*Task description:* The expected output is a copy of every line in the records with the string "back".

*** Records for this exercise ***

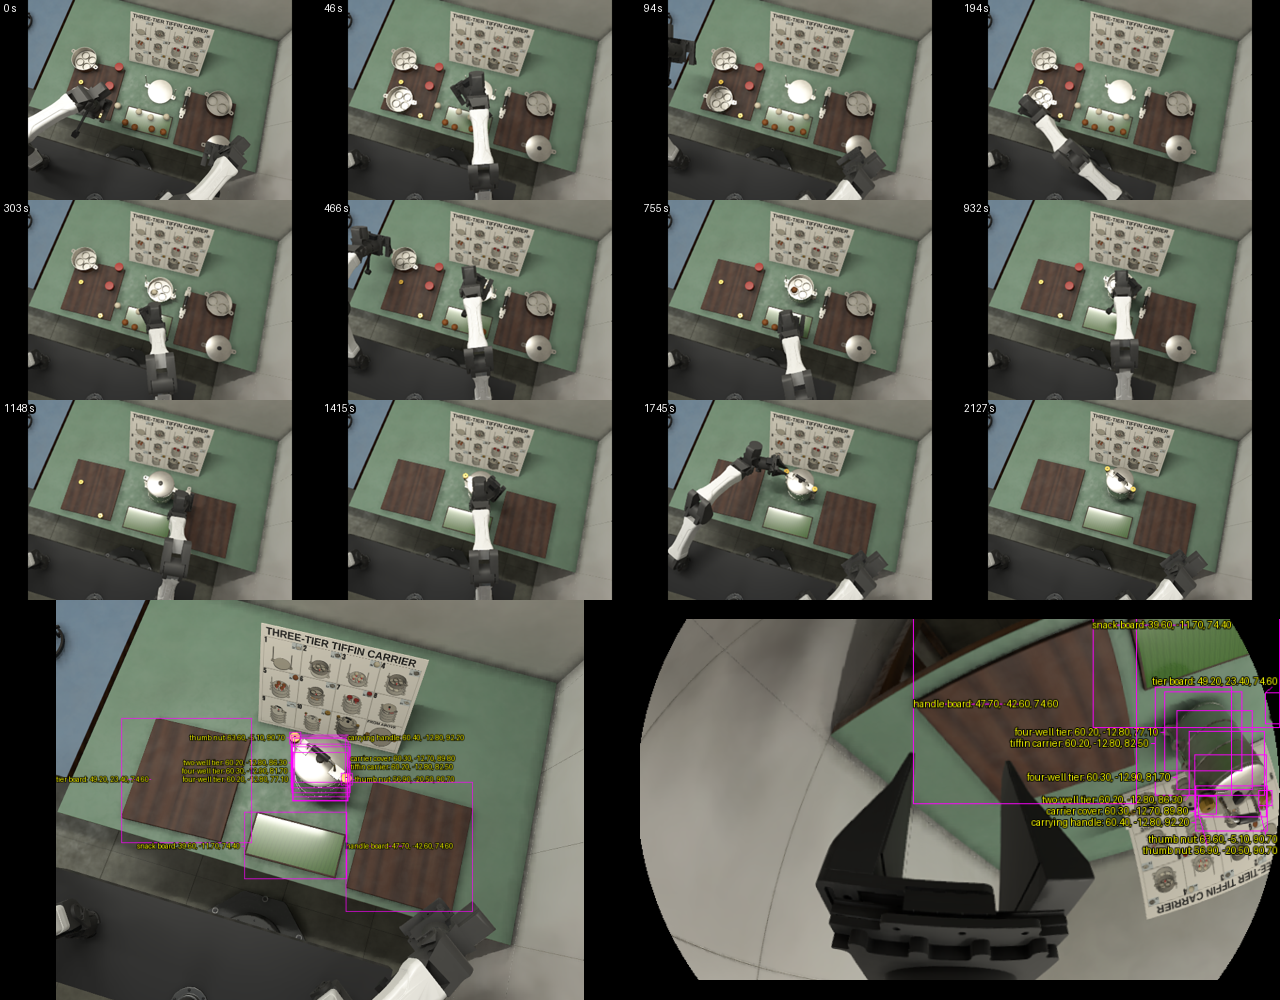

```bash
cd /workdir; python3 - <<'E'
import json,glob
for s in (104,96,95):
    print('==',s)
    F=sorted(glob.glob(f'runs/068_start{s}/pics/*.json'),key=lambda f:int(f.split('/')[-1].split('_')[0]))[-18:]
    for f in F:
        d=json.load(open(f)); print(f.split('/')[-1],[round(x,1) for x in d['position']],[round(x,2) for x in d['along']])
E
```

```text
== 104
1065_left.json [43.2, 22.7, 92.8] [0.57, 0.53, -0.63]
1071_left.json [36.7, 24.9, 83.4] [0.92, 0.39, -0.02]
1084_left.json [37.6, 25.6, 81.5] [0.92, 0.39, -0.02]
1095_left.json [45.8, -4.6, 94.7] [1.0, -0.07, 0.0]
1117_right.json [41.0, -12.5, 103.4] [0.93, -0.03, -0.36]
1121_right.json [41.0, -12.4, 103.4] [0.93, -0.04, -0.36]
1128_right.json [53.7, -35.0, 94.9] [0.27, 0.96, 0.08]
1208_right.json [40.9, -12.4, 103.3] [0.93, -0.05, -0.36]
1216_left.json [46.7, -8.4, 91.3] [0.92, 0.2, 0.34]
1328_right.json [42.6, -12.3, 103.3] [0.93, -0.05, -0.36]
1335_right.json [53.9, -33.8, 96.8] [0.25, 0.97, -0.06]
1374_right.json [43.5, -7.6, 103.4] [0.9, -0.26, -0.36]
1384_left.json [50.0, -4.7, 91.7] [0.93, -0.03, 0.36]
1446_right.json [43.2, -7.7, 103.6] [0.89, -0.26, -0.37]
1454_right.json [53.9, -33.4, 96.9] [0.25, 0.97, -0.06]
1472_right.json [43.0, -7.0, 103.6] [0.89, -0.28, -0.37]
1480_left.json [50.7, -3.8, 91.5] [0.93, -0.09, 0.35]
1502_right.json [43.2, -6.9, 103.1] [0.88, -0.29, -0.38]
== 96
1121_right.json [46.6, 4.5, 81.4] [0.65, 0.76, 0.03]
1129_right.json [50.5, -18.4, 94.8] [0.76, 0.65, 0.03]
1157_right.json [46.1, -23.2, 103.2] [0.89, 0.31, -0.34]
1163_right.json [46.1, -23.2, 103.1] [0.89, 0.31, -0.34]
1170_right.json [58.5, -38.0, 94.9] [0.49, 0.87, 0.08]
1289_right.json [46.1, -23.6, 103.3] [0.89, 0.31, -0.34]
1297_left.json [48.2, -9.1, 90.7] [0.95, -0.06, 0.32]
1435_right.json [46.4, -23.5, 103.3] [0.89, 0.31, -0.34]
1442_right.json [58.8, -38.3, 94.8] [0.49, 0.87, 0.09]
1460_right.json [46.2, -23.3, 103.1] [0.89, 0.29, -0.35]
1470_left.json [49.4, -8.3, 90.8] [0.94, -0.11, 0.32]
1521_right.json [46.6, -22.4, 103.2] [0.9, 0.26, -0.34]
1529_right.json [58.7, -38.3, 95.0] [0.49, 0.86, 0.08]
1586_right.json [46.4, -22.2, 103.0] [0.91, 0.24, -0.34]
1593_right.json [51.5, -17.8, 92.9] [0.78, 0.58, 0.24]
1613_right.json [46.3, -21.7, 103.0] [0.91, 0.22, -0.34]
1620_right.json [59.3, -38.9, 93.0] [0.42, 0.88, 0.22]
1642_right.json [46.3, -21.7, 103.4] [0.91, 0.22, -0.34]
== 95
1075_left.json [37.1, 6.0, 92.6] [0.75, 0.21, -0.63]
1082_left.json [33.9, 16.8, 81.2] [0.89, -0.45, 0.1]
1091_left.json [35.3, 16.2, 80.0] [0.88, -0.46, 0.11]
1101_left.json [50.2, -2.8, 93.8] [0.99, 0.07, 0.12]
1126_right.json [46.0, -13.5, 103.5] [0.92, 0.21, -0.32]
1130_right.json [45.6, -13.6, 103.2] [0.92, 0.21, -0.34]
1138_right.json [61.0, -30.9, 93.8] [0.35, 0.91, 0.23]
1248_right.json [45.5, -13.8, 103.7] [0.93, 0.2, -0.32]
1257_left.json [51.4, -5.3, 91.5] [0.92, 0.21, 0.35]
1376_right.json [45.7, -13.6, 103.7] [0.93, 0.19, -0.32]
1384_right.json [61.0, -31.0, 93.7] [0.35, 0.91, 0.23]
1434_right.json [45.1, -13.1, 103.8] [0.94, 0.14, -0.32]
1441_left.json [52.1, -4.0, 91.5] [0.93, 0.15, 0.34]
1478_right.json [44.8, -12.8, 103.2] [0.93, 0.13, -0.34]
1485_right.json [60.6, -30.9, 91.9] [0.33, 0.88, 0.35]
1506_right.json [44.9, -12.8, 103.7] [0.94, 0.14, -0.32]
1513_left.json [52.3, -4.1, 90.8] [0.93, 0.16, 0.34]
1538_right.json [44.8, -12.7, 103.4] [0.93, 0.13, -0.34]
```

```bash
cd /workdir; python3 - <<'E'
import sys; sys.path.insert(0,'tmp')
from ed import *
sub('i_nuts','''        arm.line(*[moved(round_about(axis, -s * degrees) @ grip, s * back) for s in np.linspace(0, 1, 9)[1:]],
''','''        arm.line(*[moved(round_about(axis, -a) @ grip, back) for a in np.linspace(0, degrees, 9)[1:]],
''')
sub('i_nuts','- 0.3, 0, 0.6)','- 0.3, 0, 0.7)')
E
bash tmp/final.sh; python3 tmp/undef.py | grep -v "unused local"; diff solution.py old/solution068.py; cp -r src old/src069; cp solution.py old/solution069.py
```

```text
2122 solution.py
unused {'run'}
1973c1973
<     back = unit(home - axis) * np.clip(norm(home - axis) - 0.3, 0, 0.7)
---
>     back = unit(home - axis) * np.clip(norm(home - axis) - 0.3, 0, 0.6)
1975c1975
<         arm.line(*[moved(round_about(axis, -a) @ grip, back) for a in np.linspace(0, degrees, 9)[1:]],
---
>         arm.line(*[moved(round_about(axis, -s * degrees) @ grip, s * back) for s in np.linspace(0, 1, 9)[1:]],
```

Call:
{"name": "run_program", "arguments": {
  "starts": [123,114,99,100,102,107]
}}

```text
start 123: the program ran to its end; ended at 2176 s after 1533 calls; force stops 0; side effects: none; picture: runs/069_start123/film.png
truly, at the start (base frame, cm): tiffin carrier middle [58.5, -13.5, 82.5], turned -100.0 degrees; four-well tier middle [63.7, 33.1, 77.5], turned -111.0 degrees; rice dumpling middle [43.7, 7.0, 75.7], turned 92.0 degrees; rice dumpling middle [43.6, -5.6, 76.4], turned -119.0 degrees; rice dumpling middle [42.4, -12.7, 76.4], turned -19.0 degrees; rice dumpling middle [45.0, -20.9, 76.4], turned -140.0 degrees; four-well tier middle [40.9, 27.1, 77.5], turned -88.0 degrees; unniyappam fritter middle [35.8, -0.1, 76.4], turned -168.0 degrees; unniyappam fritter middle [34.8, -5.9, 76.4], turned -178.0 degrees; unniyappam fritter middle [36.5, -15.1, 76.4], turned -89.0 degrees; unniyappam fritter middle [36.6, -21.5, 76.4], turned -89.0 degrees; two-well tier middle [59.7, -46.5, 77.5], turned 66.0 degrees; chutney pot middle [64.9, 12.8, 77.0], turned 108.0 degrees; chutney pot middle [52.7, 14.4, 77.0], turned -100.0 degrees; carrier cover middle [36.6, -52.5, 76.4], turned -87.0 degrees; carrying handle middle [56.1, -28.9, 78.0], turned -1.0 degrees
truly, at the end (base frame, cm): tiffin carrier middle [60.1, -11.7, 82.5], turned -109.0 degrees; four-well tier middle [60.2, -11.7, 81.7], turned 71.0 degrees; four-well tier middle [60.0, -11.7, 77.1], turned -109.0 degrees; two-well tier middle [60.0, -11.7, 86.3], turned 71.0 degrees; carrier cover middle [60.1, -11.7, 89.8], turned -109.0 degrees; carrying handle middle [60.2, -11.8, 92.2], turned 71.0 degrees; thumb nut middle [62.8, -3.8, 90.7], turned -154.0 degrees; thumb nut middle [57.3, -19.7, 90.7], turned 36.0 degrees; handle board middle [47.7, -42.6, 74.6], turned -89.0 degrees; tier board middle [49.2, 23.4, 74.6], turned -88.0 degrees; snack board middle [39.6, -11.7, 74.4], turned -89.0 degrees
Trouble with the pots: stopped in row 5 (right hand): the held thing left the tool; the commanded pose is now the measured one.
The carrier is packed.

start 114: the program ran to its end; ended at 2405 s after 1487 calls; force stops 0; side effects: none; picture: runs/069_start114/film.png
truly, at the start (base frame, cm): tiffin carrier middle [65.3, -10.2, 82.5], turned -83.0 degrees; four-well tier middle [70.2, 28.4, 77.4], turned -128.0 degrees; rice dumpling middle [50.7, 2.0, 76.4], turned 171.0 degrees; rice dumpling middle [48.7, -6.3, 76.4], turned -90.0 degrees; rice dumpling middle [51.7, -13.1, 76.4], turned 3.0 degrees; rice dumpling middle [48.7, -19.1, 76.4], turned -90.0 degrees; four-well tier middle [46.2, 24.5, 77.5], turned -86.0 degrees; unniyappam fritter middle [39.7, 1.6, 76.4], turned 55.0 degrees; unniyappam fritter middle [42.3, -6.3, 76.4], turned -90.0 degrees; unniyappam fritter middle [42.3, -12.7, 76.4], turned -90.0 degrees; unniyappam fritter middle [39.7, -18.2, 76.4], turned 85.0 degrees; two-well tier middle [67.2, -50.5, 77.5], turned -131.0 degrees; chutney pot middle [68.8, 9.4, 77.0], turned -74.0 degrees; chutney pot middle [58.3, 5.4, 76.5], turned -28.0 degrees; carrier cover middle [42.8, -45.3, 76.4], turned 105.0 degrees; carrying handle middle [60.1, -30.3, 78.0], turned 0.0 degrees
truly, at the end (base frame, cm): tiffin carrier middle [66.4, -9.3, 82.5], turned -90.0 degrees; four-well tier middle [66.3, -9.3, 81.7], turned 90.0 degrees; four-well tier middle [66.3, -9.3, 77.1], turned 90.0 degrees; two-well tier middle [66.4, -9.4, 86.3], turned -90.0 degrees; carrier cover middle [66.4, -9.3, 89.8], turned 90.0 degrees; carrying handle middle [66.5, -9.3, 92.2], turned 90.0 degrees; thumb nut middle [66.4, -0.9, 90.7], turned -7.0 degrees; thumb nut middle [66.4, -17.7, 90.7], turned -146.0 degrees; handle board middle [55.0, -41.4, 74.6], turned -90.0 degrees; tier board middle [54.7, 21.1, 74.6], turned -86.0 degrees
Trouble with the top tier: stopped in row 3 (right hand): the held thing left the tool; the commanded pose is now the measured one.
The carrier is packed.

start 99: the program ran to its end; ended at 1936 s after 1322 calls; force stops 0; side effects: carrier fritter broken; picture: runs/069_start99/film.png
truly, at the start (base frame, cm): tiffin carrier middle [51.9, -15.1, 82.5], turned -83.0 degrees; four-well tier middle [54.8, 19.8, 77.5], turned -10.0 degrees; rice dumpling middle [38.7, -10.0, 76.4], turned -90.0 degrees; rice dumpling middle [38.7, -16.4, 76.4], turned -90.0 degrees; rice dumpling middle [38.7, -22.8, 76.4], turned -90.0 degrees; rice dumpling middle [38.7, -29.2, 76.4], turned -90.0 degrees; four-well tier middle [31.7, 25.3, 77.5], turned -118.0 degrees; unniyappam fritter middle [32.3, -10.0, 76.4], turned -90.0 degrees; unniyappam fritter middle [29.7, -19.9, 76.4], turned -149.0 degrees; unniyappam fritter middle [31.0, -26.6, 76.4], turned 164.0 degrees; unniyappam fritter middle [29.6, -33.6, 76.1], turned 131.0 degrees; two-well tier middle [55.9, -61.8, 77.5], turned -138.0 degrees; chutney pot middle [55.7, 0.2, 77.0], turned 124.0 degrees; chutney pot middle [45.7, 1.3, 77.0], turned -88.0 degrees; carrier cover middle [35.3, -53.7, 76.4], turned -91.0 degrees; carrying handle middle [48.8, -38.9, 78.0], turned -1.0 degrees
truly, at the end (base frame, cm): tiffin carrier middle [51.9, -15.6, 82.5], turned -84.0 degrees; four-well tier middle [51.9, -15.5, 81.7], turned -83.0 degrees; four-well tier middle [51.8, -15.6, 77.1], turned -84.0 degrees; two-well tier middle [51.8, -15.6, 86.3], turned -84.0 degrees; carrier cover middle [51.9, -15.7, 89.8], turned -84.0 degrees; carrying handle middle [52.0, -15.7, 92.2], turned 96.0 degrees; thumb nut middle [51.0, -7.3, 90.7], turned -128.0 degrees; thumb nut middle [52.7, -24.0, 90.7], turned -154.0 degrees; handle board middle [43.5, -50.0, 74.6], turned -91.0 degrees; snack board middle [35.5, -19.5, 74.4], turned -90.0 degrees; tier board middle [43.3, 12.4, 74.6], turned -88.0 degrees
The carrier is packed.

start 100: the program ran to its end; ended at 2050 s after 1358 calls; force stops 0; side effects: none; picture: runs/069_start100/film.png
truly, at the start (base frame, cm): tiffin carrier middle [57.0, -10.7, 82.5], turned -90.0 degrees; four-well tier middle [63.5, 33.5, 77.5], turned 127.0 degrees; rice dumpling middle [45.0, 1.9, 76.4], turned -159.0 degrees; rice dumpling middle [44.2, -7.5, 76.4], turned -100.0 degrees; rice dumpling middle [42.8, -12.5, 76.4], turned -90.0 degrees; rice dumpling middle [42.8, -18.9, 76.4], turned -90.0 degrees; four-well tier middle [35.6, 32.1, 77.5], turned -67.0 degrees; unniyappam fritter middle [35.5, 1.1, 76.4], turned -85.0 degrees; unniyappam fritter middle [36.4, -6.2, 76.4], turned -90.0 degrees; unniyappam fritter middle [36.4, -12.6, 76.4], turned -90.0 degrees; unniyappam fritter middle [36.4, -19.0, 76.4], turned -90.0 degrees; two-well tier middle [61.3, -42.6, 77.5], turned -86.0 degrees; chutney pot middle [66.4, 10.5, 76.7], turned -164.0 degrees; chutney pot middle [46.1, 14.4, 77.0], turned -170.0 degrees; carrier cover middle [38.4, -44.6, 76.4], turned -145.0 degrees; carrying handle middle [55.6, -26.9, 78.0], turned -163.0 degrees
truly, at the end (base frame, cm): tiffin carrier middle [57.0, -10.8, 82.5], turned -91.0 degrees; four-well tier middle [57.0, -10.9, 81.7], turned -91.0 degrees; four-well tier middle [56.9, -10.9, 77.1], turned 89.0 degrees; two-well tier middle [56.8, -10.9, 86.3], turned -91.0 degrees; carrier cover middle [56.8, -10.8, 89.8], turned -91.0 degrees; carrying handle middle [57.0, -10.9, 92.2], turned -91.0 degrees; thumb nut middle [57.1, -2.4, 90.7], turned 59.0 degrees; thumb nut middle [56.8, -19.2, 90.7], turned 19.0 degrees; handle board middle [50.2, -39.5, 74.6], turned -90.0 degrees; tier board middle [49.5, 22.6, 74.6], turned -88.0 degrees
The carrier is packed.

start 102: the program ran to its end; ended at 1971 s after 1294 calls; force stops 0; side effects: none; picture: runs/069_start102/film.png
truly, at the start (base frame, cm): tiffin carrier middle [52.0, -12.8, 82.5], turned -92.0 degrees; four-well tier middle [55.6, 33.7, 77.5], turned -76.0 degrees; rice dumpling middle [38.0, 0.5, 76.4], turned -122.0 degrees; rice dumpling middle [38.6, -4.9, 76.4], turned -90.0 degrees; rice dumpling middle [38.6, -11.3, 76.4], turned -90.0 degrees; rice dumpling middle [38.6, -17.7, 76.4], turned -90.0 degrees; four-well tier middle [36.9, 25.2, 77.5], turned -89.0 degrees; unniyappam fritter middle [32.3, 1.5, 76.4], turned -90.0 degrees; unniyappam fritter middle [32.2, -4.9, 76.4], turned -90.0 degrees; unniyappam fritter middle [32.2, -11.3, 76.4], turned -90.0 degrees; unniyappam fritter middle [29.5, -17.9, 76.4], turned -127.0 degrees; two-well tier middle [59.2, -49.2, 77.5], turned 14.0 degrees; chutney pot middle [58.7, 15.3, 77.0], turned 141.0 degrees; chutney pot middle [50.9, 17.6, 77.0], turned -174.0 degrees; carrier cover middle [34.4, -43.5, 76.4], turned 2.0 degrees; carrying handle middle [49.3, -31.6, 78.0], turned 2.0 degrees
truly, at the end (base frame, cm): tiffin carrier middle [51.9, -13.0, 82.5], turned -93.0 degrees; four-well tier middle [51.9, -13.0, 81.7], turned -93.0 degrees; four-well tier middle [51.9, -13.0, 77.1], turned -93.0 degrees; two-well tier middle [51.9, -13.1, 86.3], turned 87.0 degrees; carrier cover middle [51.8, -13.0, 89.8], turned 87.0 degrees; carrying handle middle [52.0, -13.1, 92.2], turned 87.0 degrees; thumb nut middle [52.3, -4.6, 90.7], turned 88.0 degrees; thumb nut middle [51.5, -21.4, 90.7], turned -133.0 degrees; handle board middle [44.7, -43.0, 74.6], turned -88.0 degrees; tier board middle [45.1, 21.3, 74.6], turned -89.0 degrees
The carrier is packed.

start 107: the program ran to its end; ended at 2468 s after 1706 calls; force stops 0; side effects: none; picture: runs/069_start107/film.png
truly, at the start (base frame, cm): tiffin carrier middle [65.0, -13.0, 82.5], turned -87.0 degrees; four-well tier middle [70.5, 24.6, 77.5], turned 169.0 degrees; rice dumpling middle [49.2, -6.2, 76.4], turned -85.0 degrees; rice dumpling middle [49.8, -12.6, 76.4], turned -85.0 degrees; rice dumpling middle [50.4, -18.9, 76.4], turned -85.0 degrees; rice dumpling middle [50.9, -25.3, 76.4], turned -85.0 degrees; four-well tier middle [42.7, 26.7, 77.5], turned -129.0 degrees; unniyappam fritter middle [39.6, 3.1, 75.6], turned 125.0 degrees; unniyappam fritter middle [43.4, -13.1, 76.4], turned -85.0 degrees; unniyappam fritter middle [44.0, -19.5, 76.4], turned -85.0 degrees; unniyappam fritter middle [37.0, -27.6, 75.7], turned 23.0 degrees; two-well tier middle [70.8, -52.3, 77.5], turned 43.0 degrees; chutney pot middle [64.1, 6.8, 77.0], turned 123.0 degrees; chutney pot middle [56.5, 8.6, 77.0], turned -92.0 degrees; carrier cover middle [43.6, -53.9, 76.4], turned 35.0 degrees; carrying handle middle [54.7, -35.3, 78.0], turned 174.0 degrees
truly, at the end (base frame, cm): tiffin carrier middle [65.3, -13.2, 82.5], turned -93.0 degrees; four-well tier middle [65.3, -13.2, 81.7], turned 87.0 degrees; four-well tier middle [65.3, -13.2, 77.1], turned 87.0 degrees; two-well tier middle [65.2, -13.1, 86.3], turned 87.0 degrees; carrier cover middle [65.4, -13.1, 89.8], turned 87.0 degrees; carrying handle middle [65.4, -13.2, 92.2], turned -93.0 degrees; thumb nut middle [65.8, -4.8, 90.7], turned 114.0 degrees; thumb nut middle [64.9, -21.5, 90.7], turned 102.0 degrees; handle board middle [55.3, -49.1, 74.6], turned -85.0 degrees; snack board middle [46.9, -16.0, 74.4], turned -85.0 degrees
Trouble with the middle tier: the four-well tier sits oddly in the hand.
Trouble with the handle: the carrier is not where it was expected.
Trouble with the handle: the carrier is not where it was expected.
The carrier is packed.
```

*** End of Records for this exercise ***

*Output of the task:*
sub('i_nuts','''        arm.line(*[moved(round_about(axis, -s * degrees) @ grip, s * back) for s in np.linspace(0, 1, 9)[1:]],
''','''        arm.line(*[moved(round_about(axis, -a) @ grip, back) for a in np.linspace(0, degrees, 9)[1:]],
<     back = unit(home - axis) * np.clip(norm(home - axis) - 0.3, 0, 0.7)
>     back = unit(home - axis) * np.clip(norm(home - axis) - 0.3, 0, 0.6)
<         arm.line(*[moved(round_about(axis, -a) @ grip, back) for a in np.linspace(0, degrees, 9)[1:]],
>         arm.line(*[moved(round_about(axis, -s * degrees) @ grip, s * back) for s in np.linspace(0, 1, 9)[1:]],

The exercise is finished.